Developer Takes Advantage of Changing Health Care Industry in NY Metro Region
John Jordan | March 16, 2018
NEW YORK—If there is one real estate development firm that definitely saw the opportunities the health care sector could provide earlier than most, it had to be Simone Development.
The Bronx-based real estate investment company has developed high-profile residential and commercial properties in the Tri-State region. The firm, headed by President Joseph Simone, has a portfolio of 100 properties totaling more than five million square feet.
While the firm has engaged in health care construction for about 25 years, it has only been fairly recently that Simone became a major player in the New York metropolitan area in terms of health care construction.
Its impressive two million-square-foot health care portfolio is leased by numerous high-profile hospitals and medical providers including Montefiore Health System, Mount Sinai, St. John’s Riverside Hospital and a host of others located at properties on Long Island, Westchester, New York City, Northern New Jersey and Fairfield County, CT. Its portfolio includes the imaginative redevelopment of a former state psychiatric facility in the Bronx to the highly successful Hutchinson Metro Center to the reimagined Boyce Thompson Center in Yonkers.
The Boyce Thompson redevelopment project converted a long shuttered eyesore into a thriving mixed-use complex that features health care concerns such as St. John’s Riverside Hospital, which occupies a new two-level, 15,000-square-foot freestanding building for outpatient care and physician offices and WESTMED Medical Group that leases a new 20,000-square-foot addition constructed at the south end of the main building. Other healthcare tenants at the complex include ColumbiaDoctors, Riverside Dental Health, Westchester Gastroenterology, Juvanni Med Spa and Family Wellness Pharmacy. Recently, Starbucks and Japanese sushi restaurant ISO opened at the 85,000-square-foot complex that is now more than 90% leased.
Real Estate In-Depth talked with Simone to discuss the changing health care industry and how Simone has been able to grow its portfolio.
He explained that the concept behind Simone Healthcare’s growth has been “stay with what you know and what you do best.” Simone said that health care executives, while extremely knowledgeable in the medical field, in most cases find it nearly impossible to navigate through the many facets of real estate development and construction.

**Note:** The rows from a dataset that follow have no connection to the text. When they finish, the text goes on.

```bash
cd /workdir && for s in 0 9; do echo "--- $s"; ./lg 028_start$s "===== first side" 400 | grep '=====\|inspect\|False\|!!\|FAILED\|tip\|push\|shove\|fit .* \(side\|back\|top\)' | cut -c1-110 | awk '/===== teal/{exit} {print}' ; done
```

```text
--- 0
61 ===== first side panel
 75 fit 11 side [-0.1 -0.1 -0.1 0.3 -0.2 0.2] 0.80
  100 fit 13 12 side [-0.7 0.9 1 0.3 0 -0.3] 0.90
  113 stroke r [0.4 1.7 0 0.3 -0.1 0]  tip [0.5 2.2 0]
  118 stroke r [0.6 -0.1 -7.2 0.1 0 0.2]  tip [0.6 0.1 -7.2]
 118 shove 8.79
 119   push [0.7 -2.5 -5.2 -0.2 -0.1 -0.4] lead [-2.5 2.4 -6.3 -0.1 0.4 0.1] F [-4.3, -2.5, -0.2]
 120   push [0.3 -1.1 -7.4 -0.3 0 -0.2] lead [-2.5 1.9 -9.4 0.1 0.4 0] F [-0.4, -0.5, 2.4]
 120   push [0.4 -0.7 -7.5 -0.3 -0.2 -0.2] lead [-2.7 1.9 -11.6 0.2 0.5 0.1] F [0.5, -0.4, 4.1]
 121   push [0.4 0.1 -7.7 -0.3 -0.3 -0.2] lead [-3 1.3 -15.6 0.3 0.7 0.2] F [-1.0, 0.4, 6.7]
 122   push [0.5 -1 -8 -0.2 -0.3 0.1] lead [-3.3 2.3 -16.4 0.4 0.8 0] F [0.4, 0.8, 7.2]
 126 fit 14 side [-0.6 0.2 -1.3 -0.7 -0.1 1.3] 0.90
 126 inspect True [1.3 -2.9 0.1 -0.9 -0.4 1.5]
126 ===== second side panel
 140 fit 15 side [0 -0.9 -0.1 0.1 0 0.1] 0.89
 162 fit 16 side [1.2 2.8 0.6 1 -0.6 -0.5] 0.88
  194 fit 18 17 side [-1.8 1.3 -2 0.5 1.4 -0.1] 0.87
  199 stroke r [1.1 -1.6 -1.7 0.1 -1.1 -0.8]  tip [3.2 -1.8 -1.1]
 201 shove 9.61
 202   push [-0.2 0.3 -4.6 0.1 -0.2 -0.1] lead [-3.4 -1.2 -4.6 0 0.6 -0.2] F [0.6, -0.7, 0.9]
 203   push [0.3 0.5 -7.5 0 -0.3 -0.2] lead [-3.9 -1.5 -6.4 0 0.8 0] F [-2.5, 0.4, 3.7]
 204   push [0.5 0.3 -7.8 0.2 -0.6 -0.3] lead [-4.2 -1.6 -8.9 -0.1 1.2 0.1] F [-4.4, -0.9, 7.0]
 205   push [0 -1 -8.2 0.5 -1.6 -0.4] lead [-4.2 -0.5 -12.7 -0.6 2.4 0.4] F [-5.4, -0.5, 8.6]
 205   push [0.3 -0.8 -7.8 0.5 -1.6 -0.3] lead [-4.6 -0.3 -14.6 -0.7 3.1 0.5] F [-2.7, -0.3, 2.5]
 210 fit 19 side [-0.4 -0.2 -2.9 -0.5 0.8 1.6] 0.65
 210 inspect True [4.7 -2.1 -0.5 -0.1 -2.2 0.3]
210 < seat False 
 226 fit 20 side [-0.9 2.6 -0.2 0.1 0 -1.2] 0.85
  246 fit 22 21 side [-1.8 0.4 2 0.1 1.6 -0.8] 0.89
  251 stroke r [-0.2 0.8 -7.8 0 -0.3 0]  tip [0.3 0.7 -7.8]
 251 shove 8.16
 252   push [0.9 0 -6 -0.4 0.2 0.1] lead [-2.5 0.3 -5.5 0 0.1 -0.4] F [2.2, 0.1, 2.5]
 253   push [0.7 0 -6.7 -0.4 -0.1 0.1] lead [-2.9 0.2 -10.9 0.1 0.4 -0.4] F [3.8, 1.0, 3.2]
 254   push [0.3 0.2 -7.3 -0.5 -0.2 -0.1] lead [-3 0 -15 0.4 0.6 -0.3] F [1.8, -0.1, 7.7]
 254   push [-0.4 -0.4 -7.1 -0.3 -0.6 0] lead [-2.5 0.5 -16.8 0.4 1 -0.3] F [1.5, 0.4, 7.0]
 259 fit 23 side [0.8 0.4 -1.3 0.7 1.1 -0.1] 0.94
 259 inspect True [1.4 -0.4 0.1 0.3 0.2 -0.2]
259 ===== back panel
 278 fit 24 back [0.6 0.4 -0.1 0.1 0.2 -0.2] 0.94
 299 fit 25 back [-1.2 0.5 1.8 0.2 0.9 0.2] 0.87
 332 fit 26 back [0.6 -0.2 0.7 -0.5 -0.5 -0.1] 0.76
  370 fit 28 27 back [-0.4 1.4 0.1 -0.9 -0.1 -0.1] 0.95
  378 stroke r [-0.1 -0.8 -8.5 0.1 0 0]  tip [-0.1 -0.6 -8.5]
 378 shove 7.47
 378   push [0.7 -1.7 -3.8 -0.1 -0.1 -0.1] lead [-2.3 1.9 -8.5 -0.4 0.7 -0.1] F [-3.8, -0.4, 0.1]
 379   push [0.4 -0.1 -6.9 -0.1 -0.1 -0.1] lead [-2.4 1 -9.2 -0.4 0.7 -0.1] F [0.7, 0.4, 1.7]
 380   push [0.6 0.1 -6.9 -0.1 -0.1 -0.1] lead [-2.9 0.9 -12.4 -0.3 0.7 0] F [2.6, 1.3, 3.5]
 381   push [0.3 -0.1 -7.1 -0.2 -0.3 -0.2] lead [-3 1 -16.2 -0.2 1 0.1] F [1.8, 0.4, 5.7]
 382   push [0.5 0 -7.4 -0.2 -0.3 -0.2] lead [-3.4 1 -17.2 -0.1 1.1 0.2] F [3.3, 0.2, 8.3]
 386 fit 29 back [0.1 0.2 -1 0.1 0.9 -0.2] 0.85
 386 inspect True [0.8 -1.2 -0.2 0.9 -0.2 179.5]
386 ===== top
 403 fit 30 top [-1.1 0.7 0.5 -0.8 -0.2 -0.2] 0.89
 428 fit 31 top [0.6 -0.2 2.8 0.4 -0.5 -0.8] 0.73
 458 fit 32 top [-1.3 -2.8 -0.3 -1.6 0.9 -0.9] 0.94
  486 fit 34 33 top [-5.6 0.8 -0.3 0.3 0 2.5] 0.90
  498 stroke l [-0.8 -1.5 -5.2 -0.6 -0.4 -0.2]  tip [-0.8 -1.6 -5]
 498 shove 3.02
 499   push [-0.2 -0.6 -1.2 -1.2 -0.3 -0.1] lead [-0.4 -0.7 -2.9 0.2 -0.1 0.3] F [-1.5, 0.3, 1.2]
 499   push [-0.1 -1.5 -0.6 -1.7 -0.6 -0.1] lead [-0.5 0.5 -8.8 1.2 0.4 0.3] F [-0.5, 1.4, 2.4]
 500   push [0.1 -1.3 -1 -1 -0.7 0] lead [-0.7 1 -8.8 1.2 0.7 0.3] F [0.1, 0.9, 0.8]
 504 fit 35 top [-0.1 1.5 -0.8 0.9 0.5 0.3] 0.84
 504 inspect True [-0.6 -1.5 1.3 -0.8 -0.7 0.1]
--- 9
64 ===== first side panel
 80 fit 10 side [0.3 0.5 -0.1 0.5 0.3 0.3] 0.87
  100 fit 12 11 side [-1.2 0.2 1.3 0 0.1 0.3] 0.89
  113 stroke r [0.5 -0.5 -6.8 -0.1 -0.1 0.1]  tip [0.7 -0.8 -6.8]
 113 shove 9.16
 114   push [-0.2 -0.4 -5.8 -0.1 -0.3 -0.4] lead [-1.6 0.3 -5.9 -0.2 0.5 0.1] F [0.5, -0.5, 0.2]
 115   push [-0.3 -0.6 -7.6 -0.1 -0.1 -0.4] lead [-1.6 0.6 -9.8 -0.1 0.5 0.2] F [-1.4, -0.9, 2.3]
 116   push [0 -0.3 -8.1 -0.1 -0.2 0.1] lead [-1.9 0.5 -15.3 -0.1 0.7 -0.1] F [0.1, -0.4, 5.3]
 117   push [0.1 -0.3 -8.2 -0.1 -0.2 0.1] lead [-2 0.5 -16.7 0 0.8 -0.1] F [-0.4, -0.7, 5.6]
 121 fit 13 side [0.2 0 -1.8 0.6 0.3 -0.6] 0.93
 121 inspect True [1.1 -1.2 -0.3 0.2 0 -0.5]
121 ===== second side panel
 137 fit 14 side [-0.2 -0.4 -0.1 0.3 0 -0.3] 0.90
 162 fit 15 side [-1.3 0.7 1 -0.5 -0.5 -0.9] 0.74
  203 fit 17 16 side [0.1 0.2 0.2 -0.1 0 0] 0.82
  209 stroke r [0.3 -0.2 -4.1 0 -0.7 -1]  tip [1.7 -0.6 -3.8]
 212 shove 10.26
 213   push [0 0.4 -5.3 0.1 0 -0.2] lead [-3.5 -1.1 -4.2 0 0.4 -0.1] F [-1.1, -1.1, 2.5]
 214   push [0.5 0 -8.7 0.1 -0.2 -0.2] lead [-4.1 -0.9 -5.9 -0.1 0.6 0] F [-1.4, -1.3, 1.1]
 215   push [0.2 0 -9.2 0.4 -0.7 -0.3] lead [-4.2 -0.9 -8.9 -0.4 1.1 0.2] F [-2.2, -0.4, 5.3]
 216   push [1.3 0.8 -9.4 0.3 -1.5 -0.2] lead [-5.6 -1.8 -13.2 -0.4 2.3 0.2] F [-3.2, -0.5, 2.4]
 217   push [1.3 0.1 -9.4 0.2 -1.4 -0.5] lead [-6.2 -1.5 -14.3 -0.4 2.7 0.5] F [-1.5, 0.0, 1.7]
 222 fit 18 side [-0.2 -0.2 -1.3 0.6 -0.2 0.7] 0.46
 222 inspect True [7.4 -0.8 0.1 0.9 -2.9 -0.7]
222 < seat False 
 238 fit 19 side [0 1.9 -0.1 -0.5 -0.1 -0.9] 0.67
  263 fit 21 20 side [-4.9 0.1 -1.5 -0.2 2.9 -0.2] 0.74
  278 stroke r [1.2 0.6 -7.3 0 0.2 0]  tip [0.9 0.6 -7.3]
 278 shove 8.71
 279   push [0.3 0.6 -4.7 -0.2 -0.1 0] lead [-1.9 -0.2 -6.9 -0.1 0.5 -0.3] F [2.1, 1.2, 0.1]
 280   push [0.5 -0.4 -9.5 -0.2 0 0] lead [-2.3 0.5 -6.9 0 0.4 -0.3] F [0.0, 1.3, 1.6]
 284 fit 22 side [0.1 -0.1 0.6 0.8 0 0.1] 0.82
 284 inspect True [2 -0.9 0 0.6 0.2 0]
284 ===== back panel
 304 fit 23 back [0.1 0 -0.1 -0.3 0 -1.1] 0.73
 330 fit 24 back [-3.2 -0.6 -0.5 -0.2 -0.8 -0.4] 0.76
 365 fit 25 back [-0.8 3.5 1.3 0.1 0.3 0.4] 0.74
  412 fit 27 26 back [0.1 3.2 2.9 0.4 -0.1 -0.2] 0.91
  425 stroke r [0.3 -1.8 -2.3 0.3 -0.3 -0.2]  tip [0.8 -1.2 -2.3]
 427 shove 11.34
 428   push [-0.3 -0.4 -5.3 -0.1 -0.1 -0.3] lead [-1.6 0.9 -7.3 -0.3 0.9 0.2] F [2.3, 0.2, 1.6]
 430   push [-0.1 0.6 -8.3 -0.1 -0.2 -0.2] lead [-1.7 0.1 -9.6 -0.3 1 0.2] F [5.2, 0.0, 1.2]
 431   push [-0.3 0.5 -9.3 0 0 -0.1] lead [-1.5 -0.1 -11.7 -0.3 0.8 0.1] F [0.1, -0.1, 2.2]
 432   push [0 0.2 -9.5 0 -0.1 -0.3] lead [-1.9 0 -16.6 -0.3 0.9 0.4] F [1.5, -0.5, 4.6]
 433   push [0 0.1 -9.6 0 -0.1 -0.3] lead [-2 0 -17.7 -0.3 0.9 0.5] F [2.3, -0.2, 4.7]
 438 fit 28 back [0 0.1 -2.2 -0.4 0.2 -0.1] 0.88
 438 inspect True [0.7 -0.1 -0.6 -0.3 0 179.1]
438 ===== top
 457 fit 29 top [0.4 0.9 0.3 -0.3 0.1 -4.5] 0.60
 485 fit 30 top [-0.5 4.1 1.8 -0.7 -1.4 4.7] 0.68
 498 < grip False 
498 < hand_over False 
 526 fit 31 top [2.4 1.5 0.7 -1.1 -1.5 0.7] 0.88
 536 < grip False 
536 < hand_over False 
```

The veteran developer quipped, “By the way I think I would be relatively challenged if someone asked me to do surgery today, I don’t think it would work out to well.”
He continued that his firm literally takes on all facets of the real estate project from the inception to the ribbon cutting and beyond. In fact, in some cases Simone serves as the outsourced real estate division of the health care concern. Simone’s template is to own the real estate and lease the space long-term to the hospital or medical service provider.
“We do not think hospitals should own ambulatory facilities,” Simone said. “We think that is a silly waste of their capital… Rather than tie up their money in bricks, they can make a much higher return buying other hospital systems, buying other practices, equipment and technology. They will do far better.”
Simone Healthcare develops, sources, acquires and navigates their hospital or health care service provider clients through the planning and approval process, the design phase, the financing component of the deal and ultimately any leases and the management of the property as well once completed.
The New York metro region lagged behind most of the rest of the country in terms of health care consolidation and later capital investment, but Simone began to see opportunities emerge in 2001 when it started developing the Hutchinson Metro Center in the Bronx.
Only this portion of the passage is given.